Industry vs. industry

Meanwhile, the Trump administration is hearing competing views from industries about how to replace the rule — if at all.

That industry infighting could complicate the push to get a new policy out the door.

Some of Trump’s allies in the energy world — including coal magnate Bob Murray, CEO of Murray Energy Corp. — are pushing the administration to obliterate the rule with no replacement.

Other industry groups — including some utilities, the U.S. Chamber of Commerce and the National Association of Manufacturers — have pushed the administration for a dramatically scaled-back version of the Obama-era rule. A replacement is needed to give their industries certainty, they argue.

I "certainly expect that they will do a replacement rule even though they’ve left open the possibility that they might not," Holmstead said.

Capitol Hill

Congressional Democrats have made it clear they’re no fans of Pruitt’s climate rollbacks, but their hands are largely tied by their minority status.

"There’s very little if anything they can do at this point in time," said Jim Manley, former spokesman for then-Senate Majority Leader Harry Reid (D-Nev.).

He added, "If you look back at the last nine years, I think Democrats have become very aggressive about working with individual states to push back on the regulatory front, and I expect that to be the case here as well with plenty of pro-environment Democrats trying to elevate the issue to the extent possible."

Democrats may be able to play defense against broader attempts to change clean air laws, said David Doniger, a climate attorney at the Natural Resources Defense Council.

"The single most important thing they can do is prevent changes in the Clean Air Act," he said. "Republicans can’t pass legislation to deny climate science or to revoke the obligations to deal with climate. … The Clean Air Act will outlast this administration."

Senate Republicans, meanwhile, have applauded the rollback of the Clean Power Plan.
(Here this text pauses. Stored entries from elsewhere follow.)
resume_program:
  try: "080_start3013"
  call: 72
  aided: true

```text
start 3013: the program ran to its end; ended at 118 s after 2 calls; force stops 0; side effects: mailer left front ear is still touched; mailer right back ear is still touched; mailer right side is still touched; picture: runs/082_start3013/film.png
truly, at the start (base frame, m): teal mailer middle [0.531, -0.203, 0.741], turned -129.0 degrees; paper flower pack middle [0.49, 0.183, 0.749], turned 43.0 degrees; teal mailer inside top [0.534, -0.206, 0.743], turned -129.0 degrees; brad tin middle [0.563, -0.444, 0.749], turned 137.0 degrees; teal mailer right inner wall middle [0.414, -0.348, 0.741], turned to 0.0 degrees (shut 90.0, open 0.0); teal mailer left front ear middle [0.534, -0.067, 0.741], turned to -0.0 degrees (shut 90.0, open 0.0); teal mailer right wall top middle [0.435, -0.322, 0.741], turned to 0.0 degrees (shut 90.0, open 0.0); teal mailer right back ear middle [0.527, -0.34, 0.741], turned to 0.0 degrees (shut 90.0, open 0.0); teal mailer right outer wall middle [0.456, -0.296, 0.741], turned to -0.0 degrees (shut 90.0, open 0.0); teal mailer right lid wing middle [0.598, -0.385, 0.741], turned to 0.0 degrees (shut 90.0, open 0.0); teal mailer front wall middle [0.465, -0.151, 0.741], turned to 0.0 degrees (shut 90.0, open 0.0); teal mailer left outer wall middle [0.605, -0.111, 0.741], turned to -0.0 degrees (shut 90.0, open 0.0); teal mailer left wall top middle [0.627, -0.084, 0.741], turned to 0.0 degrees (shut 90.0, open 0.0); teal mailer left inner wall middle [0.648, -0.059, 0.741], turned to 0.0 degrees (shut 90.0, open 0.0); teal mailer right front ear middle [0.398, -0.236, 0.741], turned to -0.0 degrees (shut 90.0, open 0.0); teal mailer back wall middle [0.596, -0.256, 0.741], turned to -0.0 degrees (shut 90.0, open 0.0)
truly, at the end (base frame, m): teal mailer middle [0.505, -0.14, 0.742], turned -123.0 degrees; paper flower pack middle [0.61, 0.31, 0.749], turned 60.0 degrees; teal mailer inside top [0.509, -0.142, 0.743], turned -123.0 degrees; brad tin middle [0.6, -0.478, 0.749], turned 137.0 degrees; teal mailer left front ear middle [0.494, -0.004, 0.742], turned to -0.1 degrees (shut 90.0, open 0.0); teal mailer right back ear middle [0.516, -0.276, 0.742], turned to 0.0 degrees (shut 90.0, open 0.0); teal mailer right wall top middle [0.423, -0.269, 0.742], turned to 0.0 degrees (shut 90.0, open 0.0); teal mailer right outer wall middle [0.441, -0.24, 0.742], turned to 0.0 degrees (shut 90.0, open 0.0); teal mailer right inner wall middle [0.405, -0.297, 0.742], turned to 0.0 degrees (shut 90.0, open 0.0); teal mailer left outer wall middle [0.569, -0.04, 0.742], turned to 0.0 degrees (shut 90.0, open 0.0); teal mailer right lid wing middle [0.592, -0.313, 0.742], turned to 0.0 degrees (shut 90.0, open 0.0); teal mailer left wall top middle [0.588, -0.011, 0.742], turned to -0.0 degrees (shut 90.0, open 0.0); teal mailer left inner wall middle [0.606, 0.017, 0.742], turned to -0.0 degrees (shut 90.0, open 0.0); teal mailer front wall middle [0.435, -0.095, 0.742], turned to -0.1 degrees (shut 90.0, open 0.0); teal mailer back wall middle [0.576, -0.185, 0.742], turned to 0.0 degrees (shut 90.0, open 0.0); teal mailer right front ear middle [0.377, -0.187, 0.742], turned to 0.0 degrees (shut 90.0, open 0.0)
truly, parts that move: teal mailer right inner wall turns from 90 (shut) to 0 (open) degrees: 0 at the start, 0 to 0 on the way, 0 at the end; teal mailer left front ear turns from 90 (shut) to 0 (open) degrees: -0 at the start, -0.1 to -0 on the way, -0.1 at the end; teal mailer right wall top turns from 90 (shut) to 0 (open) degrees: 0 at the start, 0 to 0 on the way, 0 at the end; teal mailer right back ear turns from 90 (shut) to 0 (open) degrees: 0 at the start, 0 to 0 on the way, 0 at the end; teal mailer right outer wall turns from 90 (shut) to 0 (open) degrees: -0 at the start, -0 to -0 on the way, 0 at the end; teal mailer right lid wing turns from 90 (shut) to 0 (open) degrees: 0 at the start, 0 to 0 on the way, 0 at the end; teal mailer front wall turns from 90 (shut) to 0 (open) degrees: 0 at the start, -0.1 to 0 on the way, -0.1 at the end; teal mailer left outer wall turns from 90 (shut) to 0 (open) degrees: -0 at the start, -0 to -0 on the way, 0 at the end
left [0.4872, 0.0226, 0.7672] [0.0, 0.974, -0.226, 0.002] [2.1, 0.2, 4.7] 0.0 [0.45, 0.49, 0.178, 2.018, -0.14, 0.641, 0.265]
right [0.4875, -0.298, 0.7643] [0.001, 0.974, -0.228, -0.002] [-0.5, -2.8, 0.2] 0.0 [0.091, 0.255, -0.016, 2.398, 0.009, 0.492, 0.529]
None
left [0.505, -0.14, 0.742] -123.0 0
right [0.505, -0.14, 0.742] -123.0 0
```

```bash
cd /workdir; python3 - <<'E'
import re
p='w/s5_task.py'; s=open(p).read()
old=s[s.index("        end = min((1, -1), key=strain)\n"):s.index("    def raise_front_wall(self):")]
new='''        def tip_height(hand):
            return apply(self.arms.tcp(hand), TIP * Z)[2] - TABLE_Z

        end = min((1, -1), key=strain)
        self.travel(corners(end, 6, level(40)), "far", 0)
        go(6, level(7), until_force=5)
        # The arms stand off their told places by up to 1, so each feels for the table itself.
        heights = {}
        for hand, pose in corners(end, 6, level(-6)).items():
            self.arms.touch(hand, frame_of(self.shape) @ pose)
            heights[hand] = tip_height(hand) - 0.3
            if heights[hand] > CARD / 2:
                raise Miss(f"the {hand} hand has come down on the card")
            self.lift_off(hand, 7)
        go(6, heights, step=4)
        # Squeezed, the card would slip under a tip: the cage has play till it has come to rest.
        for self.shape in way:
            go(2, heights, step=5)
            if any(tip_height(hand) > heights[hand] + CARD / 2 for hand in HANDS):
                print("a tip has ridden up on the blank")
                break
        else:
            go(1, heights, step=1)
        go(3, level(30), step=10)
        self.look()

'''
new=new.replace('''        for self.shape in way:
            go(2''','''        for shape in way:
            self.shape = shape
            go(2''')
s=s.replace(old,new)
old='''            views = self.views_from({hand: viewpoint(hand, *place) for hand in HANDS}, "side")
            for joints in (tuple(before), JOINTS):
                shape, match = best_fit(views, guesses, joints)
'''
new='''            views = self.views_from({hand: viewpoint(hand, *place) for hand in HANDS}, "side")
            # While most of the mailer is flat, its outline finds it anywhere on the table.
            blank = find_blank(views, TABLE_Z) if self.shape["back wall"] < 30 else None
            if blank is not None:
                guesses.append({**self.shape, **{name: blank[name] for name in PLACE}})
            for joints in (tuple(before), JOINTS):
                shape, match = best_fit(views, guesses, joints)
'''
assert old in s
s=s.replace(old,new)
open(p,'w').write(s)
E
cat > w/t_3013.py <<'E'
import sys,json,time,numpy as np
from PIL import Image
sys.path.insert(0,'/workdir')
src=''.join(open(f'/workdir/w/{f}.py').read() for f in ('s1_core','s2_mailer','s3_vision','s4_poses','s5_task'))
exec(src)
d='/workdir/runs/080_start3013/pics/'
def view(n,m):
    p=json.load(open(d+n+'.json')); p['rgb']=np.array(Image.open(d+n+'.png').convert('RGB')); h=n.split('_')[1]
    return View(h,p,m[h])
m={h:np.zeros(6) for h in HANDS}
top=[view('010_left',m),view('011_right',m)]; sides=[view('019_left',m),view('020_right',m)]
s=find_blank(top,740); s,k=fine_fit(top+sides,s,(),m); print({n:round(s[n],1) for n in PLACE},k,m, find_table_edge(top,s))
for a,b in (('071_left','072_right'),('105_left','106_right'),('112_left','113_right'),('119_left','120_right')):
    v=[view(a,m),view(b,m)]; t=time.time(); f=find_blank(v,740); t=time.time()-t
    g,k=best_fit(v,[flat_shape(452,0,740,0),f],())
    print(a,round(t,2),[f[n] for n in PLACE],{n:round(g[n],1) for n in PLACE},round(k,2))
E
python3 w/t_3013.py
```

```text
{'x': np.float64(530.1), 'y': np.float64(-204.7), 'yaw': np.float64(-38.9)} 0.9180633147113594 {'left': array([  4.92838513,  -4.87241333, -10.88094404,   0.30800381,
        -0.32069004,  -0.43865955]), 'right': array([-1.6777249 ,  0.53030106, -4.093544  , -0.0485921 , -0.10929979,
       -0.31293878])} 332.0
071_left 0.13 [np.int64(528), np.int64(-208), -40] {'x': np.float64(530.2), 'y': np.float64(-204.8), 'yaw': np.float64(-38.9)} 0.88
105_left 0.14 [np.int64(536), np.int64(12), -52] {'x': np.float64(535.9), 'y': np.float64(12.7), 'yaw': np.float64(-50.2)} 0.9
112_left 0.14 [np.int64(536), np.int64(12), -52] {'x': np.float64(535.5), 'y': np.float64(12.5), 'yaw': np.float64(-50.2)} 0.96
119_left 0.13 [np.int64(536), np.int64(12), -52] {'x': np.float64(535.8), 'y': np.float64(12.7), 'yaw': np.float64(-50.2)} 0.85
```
Pruitt opted to appear alongside Majority Leader Mitch McConnell (R-Ky.) in Kentucky yesterday to announce that the formal repeal was coming.

"For years, the Obama administration waged a war on coal and issued heavy-handed regulations to pick winners and losers among energy industries," Sen. Shelley Moore Capito (R-W.Va.) said in a statement. "It’s refreshing to see how committed the Trump administration is to pursuing a true all-of-the-above energy policy, and Administrator Pruitt’s announcement is another sign that America’s energy strategy is headed in the right direction."

Public opinion

Supporters of the Clean Power Plan are also hoping to make some gains with messaging campaigns.

"There’s a battle in the court of public opinion and also in the legal courts," Doniger said.

He and others are pointing to the huge health benefits that EPA estimated the Clean Power Plan would bring. The Trump administration appears poised to argue that many of those benefits were wrongly counted.

Some early talking points by environmentalists accuse the Trump administration of allowing premature deaths by rescinding the rule.

"With this news, Donald Trump and Scott Pruitt will go down in infamy for launching one of the most egregious attacks ever on public health, our climate, and the safety of every community in the United States," Sierra Club Executive Director Michael Brune said in a statement yesterday. "The damage caused by Trump’s willful ignorance will now have myriads of human faces, because he’s proposing to throw out a plan that would prevent thousands of premature deaths and tens of thousands of childhood asthma attacks every year."

Conservatives, meanwhile, are arguing that the rule is helping workers and the economy.

West Virginia Attorney General Patrick Morrisey (R) — who’s running for Senate in the Mountain State — led states in a lawsuit against the regulation.

"I was humbled to have led the state-based coalition that defeated the Power Plan in court through an unprecedented stay at the Supreme Court and am excited that the Trump Administration is taking the final step to kill this terrible, job-killing regulation," he said in a statement yesterday. "I believe these actions will help lead to a rebound for coal and will make lives better for coal miners and their families."